Learn English – Italicization – first time or every time

italics

When writing a book on popular culture, I'm using italics to introduce a film title into my paragraph. In the next paragraph I refer to the film title again. Should I use italics on the second occasion, or stick with normal text?

I'm tempted to go for the latter – as over-use of italics would spoil the flow of the text, and the title has already been introduced to the reader.

Thoughts?

Best Answer

Style guides differ on how to render film titles. The Chicago Manual of Style, for example, recommends using italics, whereas the AP Stylebook recommends using quotation marks. However, I can't think of any style guide that recommends using either italics or quotation marks on first mention but neither on subsequent mentions.

I have seen books that use boldface or (more often) boldface italics for the first mention and simple italics thereafter, but in that case the boldface is being used to signify "first mention" and italics to signify "film title."
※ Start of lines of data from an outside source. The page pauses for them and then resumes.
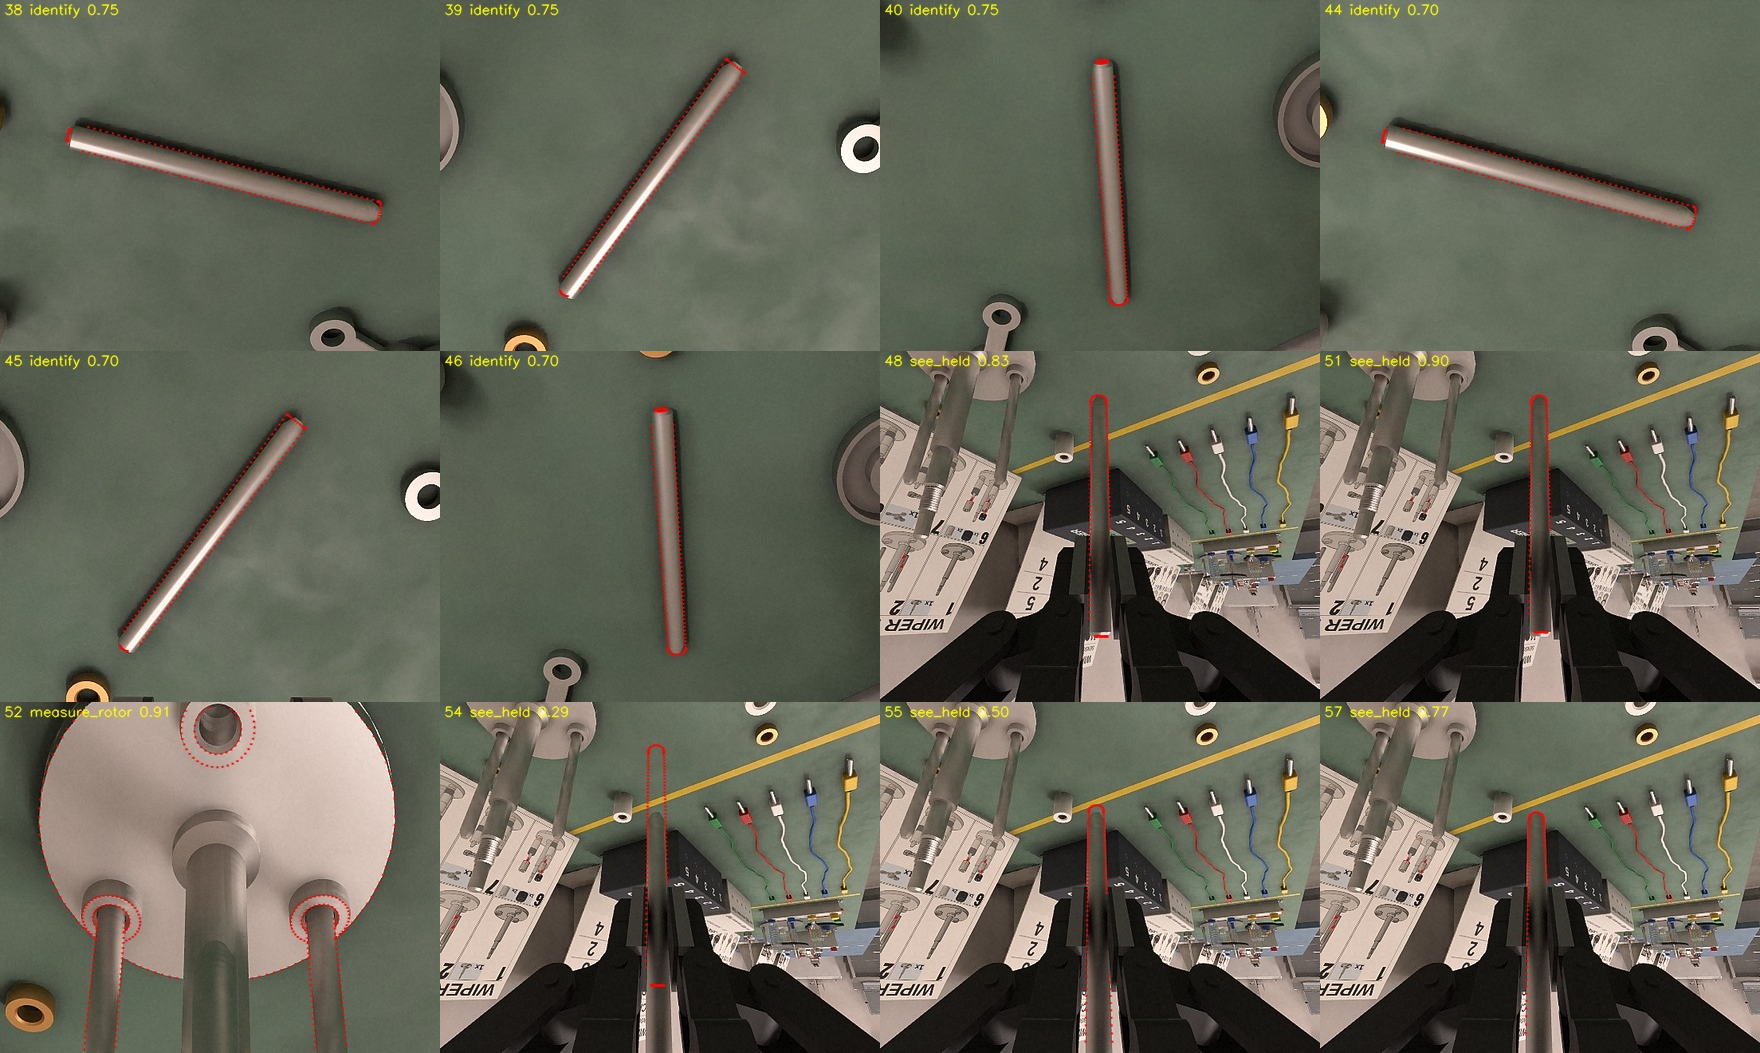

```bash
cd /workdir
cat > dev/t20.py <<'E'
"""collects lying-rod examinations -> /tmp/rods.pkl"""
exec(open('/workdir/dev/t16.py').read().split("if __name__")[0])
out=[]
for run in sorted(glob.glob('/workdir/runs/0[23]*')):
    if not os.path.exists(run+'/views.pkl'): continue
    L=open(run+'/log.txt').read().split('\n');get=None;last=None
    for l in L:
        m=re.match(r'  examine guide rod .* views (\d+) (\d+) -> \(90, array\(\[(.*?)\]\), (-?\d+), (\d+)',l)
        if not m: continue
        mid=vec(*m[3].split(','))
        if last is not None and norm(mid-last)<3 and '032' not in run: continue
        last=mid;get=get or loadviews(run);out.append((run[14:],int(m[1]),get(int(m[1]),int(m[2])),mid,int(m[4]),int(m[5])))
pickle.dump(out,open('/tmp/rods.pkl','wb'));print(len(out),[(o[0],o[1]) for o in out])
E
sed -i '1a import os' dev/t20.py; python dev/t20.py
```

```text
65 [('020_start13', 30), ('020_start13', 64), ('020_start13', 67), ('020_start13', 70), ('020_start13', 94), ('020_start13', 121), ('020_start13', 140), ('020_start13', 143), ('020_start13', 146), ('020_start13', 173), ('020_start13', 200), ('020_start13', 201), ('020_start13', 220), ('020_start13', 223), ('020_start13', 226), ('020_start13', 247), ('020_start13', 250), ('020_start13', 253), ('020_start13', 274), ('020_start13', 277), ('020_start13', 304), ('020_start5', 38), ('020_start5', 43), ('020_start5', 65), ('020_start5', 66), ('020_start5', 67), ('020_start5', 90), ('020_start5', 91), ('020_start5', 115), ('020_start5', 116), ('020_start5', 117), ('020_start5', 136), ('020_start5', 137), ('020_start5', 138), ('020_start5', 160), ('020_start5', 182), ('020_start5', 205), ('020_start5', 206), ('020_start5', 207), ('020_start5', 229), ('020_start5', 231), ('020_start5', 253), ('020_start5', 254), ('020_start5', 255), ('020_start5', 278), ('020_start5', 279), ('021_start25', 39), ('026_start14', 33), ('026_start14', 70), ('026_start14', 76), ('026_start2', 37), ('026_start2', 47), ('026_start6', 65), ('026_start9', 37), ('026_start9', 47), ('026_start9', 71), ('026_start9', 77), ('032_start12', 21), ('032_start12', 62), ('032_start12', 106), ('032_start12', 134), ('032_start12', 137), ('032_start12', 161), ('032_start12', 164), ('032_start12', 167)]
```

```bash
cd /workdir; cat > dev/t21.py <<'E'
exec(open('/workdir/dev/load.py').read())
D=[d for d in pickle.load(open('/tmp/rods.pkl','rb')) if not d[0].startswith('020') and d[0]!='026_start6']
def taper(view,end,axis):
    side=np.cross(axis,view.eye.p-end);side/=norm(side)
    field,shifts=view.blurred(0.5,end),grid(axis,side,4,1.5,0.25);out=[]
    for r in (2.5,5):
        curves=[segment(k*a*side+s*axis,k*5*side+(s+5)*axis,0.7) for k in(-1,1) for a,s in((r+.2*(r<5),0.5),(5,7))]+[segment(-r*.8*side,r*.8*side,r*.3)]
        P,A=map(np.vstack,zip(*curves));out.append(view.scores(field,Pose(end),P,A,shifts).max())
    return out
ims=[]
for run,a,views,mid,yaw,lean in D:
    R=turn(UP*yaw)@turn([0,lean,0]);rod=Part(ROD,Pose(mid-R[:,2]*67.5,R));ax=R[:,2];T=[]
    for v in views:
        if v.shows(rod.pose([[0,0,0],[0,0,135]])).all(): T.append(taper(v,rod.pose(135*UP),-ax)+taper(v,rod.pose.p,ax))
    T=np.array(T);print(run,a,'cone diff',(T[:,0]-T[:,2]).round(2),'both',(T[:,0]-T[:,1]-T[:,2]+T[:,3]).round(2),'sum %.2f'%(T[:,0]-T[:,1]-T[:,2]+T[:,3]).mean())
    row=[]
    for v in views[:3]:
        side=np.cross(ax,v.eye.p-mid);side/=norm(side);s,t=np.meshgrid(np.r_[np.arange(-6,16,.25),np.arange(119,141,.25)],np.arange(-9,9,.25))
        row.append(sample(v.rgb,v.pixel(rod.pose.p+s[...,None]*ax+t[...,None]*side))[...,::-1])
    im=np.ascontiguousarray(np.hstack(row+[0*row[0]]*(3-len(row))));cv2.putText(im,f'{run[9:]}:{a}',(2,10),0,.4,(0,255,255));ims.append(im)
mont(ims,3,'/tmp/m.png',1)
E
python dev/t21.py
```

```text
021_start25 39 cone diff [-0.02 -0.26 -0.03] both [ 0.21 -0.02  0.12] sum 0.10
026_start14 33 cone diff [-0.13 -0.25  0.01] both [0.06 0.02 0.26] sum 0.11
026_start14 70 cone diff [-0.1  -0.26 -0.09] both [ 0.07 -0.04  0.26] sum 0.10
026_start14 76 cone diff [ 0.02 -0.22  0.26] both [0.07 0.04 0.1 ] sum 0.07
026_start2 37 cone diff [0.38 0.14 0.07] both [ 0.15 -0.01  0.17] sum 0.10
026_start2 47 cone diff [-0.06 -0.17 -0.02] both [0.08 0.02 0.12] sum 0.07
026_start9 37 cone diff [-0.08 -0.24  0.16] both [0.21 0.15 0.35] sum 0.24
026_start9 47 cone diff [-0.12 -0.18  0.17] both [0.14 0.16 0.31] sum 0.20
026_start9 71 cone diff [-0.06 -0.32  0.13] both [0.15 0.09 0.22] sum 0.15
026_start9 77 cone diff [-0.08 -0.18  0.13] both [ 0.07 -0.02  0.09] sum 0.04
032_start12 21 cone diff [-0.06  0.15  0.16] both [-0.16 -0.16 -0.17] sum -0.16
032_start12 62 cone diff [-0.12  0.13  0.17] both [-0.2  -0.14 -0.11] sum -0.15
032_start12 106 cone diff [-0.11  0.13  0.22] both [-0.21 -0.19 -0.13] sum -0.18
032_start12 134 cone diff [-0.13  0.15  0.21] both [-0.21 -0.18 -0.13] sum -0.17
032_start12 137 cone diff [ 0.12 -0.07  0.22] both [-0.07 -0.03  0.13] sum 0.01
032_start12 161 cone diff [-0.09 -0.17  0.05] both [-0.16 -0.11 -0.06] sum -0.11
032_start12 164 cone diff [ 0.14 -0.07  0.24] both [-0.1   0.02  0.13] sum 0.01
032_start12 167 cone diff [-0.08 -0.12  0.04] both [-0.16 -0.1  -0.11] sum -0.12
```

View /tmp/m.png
With regard to your comment that "over-use of italics would spoil the flow of the text," my view is somewhat different from yours. Once an author has established the practice of using italics to identify film titles, I find it distracting to encounter the title in plain roman type later on; to me, switching from italics for film titles on first occurrence to no special treatment for them on subsequent occurrences amounts to underusing italics, just as including quotation marks on first occurrence but then dropping them on subsequent occurrences would amount to underusing quotation marks.

Once you've trained your readers to recognize that you are using italics or quotation marks indicate a film title, I don't think that you need to worry that applying the convention consistently will be distracting to readers or in any way harmful to the flow of the text.